В начале его развития, повторяем, мы опять встречаем идею оправдания в той беспечной и неглубокомысленной форме, которую мы знаем еще по гомеровской Ионии: согласно ей, оправдание сводится к простому возмещению причиненного ущерба, к вире. И трудно сказать, сколько времени продержалась бы эта примитивная форма, если бы германцы продолжали сидеть за рубежом романского мира; но, вступив на почву романизма, они вступили в область, озаряемую солнцем культуры. Под лучами этого солнца и развитие нравственных идей новых властелинов мира пошло быстрее; успех, выпавший на долю первобытному германскому индивидуализму, оказался непрочным.
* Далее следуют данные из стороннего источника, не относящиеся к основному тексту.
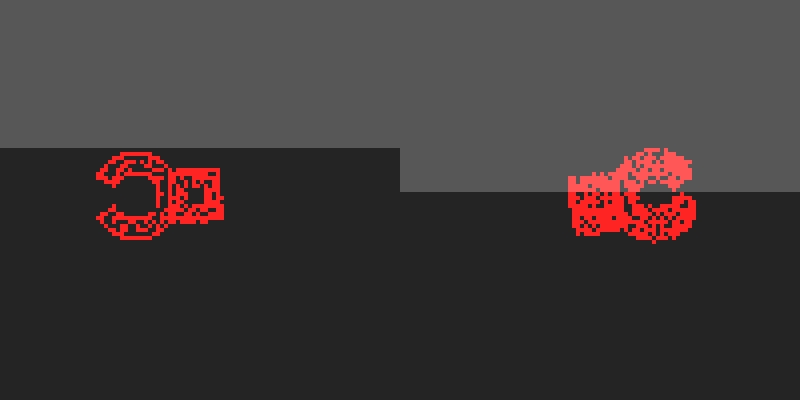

Дельфийский ореол, потухший на Парнассе, вновь засиял на Ватиканской горе; снова раздался давнишний клич, так сладко убаюкивающий человеческую совесть: "Чист тот, кому я отпускаю его грехи, грешен тот, кому я его не отпускаю". И мириады паломников, потянувшихся в Рим с единственной целью получить отпущение грехов и вновь обрести утерянную чистоту, дали ясное и непреложное свидетельство о могуществе нравственной силы, живущей в сердце человека.
Ореол этот сияет и поныне, но блеск его уже не тот; разлад, внесенный эпохой Возрождения в единство средневекового миросозерцания, дал свои плоды и тут. Правда, понадобилось немало времени, чтобы слабое деревцо, взошедшее в туманах крайнего севера, но подкрепленное жизнетворным соком возродившейся античной культуры, могло вырасти и осенить весь цивилизованный мир – для нас это время наступило всего лет сорок тому назад. Но, как бы там ни было, это наше время; после двух с лишком тысячелетий мы встречаем величайший из всех нравственных вопросов на том же месте, на котором его оставил Эсхил. И мы повинуемся данному на вечные времена завету Паллады: "Ищи себе опоры и оправдания, человеческая личность, во мнении совокупности лучших из равных тебе!" Даже, робко спрашивает наша совесть, даже если эта совокупность сводится к одному только голосу, давшему перевес тому или другому мнению? – "Что делать – да!"